You conduct the interviews and the output is a long list of feature requests and assumptions you need to validate. You need to iterate on the feedback from customers, allowing you to build a product that is desirable.

Let’s take the example of a problem we encountered with the Telenet Idealabs team:

  • Our problem: How can we inspire the startups and prepare them for the workshops in the coming week?
  • Our solution: Share interesting content in an email format called ‘startup digest’ with a recap of the week, articles section linked to the topic of each week, and the agenda of next week.
  • The assumption: Our startups will read the articles and be prepared for next week.
  • The validation criteria: If 8/10 of the startups read the digest, then it is a success.

What did we do?

We created the digest:

Slide from the presentation

We measured the impact of our digest:

Data from Mailchimp about the Digest

Our assumption didn’t get validated! People were not reading our articles, and were not prepared for next week.
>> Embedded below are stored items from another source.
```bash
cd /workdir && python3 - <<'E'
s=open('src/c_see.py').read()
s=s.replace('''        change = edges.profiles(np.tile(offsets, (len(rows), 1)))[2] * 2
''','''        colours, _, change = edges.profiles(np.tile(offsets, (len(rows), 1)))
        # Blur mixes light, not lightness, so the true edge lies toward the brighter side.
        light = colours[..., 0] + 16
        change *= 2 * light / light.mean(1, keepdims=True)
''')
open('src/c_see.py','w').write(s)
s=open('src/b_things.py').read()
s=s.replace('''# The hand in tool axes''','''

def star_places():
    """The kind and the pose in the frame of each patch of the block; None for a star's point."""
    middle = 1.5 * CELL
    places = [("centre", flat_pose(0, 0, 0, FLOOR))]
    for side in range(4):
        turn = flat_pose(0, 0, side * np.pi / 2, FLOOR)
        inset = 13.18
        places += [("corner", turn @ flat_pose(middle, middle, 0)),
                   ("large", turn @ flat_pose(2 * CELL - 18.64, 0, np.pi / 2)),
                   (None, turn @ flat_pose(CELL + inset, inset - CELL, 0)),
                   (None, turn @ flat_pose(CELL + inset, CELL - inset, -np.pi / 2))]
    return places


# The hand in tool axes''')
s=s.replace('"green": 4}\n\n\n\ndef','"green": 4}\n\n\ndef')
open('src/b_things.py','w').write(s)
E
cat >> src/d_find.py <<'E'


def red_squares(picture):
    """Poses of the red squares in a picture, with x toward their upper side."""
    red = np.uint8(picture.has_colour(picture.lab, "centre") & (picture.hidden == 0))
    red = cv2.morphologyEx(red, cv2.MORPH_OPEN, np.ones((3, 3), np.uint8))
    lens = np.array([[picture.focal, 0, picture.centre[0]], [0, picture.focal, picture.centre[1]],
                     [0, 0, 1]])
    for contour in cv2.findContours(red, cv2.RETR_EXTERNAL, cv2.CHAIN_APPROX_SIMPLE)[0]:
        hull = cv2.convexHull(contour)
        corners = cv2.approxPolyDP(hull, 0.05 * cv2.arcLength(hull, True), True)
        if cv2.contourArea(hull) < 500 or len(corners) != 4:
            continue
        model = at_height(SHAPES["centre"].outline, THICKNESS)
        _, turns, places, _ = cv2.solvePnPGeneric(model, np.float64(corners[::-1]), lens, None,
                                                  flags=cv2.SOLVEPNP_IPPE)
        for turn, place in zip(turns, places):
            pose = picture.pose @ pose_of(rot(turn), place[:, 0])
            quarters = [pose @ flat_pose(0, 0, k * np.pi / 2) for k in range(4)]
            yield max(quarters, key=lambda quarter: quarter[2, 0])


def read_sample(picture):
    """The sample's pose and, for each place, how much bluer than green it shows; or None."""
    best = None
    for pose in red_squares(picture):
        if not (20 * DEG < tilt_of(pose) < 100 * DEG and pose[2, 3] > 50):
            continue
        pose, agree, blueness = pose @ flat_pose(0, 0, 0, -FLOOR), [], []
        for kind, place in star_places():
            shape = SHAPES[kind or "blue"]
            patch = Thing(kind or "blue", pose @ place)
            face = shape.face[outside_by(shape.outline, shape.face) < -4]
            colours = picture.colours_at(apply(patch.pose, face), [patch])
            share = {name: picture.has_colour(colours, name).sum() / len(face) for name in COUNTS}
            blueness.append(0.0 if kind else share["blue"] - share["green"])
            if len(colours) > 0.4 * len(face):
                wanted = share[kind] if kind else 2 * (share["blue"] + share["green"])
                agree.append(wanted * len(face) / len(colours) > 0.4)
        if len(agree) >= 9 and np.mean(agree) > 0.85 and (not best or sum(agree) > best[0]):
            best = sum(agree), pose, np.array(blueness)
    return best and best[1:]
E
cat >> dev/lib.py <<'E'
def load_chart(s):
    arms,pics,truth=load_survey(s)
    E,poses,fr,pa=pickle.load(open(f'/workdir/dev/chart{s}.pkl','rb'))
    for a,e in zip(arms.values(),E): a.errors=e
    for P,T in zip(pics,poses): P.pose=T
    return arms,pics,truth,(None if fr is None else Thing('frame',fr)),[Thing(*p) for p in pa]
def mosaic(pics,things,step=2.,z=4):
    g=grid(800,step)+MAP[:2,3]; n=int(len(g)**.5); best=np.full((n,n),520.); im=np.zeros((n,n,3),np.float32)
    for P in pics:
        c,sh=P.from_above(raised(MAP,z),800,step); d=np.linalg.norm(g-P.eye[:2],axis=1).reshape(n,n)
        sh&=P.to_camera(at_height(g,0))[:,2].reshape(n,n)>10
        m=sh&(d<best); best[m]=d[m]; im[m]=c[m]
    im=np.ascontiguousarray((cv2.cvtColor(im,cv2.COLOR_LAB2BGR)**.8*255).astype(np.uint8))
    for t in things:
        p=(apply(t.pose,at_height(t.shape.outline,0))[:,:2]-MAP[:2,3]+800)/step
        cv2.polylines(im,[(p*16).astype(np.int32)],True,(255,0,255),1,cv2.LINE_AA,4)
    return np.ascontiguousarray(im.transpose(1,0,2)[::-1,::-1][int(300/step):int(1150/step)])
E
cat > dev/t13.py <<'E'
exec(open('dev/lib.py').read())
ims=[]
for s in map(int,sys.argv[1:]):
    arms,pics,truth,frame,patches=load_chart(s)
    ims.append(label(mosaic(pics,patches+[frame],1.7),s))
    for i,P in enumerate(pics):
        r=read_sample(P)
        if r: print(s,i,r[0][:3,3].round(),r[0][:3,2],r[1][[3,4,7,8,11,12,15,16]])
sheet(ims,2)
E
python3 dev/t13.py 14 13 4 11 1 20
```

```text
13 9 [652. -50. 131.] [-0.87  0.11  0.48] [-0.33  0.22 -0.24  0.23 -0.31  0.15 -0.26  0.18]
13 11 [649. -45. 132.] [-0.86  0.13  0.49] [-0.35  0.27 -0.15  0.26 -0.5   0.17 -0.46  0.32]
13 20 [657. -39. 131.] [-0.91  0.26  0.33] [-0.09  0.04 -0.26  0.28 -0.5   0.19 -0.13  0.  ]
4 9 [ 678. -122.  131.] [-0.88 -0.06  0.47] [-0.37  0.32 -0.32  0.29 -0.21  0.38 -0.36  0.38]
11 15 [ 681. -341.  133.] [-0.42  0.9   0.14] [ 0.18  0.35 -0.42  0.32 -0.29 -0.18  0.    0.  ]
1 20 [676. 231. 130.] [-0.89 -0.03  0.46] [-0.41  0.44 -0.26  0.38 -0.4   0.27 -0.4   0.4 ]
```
So we used another test to understand why and validate our updated assumption:

  • Our problem: How can we inspire the startups and prepare them for the workshops in the coming week?
  • Our solution: Create a presentation, summarizing the key points from the articles, presenting them to the group, and have an open discussion.
  • The assumption: Our startups will learn something, will be inspired and find the content interesting.
  • The validation criteria: Receiving a 4 out of 5 grade on the survey question: How useful was the session for the current stage of your startup?

After the session we asked for feedback, and the startups seemed enthusiastic about the new approach. We’re still sending out the digest and measuring if readings have increased. They did after the presentation! So this approach also had an effect on their behaviour. We also booked new sessions where we’re going to present tips & tricks from others.

Why did we do this?

Too many startups get stuck when defining their Minimum Viable Product. They still see it as ‘one big thing’ they can build at once to test their business. We want to teach them about the concept of an MVP as a series of experiments that test critical, falsifiable hypotheses of their business.

So, what is an MVP?!

“An MVP is a tool to conduct fast, measurable customer learning. The MVP is just the vehicle. You need to decide which assumptions you want to test, and choose your weapon”

So keep testing your assumptions through basic representations of your idea in the form of experiments/smoke tests. Remember these are not first versions of your product and they will help you to validate your assumptions!